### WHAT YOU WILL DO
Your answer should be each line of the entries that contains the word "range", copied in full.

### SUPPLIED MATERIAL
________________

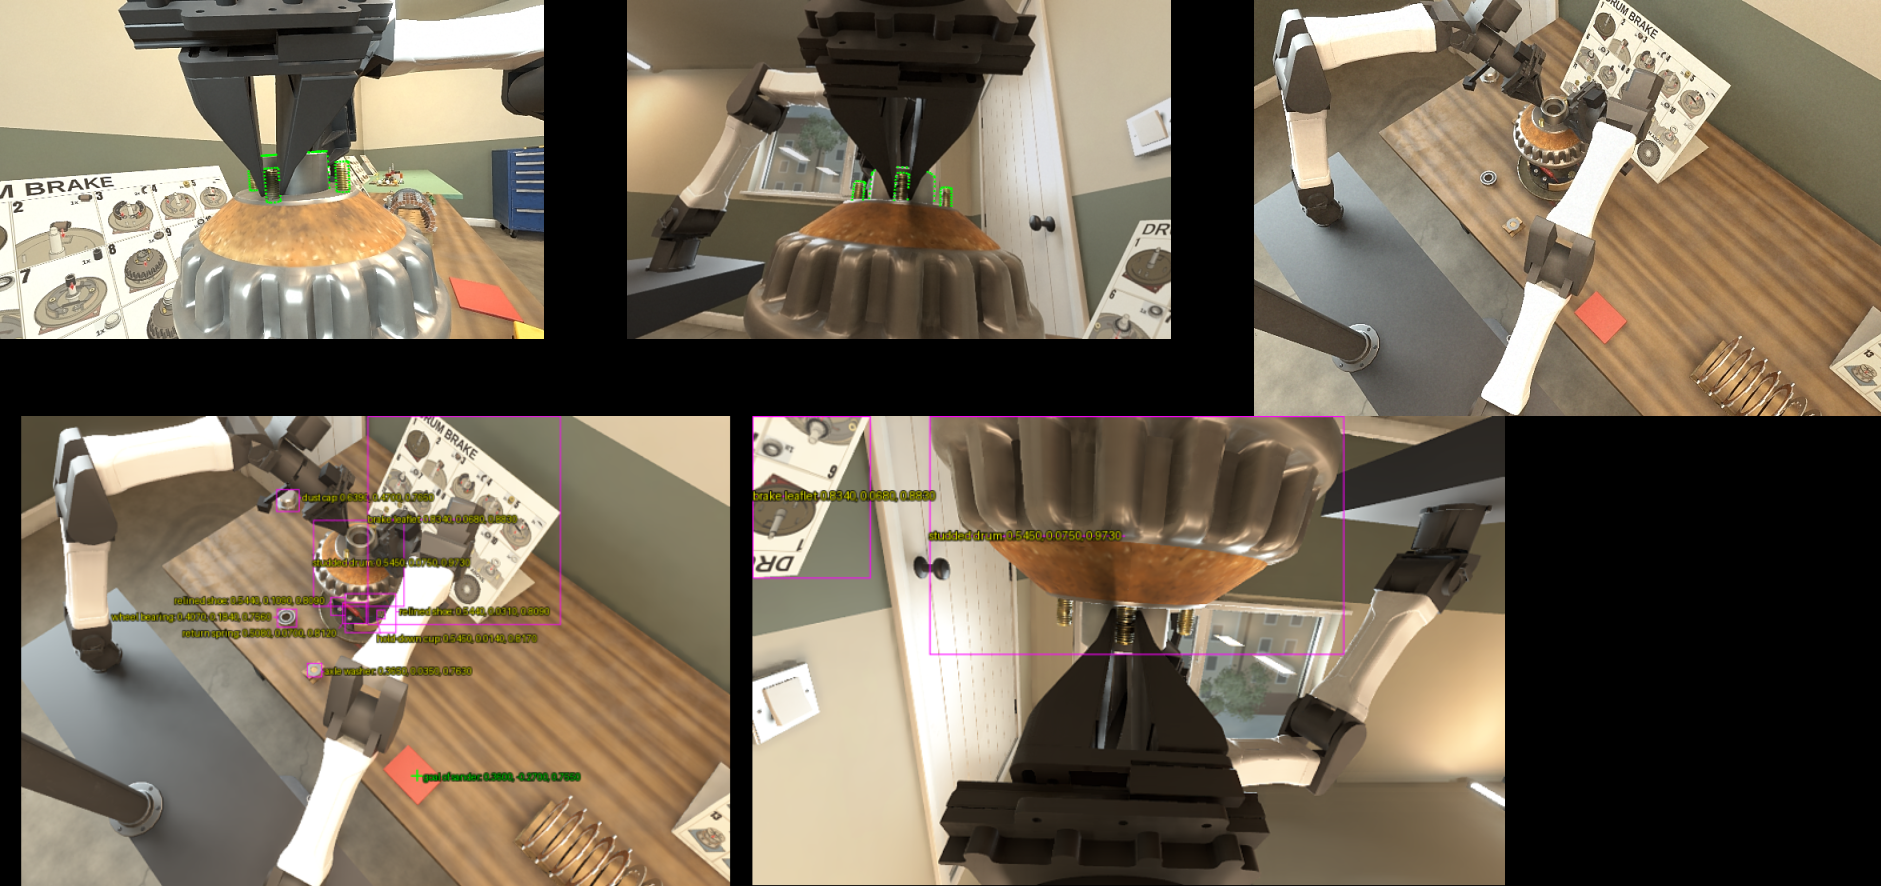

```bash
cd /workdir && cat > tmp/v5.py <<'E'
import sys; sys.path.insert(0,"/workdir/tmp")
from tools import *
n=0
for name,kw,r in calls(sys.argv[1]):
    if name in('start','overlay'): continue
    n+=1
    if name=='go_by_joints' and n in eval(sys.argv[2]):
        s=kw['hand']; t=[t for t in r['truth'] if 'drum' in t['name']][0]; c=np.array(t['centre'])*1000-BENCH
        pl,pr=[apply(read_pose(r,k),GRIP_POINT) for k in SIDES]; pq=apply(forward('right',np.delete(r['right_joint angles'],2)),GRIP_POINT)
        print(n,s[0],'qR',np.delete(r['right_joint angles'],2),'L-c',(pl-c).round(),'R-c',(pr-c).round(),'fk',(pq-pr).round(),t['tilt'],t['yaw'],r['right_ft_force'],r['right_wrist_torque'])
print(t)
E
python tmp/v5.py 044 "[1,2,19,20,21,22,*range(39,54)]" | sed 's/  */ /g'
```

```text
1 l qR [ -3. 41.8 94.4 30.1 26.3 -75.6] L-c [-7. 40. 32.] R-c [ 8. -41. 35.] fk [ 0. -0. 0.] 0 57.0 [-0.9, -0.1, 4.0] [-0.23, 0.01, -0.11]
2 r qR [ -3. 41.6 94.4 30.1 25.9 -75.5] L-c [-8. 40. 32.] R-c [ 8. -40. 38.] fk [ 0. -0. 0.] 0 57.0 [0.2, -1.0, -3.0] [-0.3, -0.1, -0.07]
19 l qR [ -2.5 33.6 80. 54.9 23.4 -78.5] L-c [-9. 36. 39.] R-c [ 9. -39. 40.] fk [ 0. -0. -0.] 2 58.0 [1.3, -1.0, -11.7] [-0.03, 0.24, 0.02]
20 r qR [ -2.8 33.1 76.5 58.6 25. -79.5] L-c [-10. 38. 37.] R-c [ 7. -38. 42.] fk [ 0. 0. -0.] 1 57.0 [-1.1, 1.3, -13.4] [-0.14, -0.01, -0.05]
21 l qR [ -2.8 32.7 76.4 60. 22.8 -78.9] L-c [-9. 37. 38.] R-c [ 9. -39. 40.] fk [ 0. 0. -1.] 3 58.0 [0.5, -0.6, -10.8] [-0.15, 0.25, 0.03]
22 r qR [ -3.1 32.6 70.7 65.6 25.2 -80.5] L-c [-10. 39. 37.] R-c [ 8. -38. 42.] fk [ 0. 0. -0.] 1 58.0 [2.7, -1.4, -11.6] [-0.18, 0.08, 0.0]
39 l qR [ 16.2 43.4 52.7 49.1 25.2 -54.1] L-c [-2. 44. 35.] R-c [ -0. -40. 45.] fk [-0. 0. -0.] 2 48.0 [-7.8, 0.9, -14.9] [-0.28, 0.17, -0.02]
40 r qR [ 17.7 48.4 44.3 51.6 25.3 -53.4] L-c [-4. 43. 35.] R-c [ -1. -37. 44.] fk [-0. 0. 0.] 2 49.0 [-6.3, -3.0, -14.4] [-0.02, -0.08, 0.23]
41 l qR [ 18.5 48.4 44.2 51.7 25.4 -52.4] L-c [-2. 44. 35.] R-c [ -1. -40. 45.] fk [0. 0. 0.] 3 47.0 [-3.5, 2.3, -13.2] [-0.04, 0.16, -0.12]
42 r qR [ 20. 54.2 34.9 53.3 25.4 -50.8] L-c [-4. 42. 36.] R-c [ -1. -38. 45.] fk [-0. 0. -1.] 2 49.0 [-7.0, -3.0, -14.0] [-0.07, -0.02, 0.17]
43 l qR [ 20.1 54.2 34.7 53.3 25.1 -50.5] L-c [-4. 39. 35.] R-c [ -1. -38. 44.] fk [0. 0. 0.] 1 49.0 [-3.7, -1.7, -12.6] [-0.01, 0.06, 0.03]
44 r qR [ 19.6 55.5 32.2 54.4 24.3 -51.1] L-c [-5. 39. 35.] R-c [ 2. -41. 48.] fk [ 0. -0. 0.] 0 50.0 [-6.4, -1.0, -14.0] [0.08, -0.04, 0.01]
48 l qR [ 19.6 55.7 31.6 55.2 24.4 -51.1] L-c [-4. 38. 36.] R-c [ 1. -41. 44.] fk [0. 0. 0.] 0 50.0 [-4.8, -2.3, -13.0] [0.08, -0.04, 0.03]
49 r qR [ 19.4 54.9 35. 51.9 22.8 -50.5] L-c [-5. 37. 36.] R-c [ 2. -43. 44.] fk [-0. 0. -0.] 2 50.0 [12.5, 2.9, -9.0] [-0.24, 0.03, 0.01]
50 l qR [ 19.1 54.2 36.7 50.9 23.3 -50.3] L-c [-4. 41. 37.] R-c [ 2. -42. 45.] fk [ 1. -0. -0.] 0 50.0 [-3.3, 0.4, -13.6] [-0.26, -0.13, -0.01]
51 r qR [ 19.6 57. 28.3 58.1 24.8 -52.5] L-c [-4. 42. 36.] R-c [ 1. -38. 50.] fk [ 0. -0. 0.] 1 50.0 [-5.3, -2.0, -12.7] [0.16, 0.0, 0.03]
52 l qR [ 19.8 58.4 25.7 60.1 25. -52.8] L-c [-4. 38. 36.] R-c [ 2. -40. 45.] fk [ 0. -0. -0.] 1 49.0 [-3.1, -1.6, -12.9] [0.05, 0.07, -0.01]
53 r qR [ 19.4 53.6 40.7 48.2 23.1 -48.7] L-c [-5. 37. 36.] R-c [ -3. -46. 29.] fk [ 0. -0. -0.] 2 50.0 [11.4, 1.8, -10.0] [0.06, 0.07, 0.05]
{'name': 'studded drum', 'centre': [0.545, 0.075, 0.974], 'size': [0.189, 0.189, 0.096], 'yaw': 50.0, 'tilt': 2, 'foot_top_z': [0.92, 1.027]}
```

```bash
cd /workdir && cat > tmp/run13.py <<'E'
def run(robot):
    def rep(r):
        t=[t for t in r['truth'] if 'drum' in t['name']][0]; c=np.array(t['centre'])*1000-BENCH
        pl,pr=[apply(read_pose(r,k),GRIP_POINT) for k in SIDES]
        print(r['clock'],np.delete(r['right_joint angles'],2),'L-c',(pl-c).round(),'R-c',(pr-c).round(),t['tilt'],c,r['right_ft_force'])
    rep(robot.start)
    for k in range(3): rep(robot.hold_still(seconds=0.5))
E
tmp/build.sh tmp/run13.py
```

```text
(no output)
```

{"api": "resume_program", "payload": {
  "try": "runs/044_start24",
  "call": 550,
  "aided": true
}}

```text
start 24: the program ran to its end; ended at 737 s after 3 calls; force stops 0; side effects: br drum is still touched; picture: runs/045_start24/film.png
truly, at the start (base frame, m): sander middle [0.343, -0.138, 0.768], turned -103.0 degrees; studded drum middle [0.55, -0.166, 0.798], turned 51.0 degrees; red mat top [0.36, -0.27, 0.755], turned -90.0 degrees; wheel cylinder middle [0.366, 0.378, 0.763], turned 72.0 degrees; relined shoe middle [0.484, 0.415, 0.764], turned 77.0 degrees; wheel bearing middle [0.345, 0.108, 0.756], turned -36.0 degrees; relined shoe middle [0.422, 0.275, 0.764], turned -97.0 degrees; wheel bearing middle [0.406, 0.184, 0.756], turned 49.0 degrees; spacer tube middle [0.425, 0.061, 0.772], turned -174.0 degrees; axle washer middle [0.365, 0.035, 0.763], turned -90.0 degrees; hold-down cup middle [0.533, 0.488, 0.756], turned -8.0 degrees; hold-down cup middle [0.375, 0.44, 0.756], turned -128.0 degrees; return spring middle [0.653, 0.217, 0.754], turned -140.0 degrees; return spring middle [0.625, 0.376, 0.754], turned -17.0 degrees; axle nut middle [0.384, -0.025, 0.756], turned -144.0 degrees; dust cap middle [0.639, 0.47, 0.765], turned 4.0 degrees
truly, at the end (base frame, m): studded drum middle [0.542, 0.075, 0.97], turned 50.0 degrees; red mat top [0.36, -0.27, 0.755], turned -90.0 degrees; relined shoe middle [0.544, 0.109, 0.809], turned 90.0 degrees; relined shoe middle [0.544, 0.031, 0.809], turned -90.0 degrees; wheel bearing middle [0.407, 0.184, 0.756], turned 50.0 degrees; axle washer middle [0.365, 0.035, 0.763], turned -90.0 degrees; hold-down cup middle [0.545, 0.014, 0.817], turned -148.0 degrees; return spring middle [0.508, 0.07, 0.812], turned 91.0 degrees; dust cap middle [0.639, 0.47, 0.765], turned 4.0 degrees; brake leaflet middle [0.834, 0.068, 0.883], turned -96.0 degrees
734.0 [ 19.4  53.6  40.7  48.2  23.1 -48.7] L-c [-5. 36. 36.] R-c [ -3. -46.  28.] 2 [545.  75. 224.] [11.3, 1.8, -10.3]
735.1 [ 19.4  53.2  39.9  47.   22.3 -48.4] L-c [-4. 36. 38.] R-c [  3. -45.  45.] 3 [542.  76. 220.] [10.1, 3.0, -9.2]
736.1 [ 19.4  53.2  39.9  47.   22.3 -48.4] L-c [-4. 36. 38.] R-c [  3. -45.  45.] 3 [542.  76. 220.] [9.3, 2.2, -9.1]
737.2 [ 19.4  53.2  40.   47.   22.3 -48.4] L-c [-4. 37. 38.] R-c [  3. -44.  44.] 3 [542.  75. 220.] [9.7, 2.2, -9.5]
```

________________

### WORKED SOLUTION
python tmp/v5.py 044 "[1,2,19,20,21,22,*range(39,54)]" | sed 's/  */ /g'
    for k in range(3): rep(robot.hold_still(seconds=0.5))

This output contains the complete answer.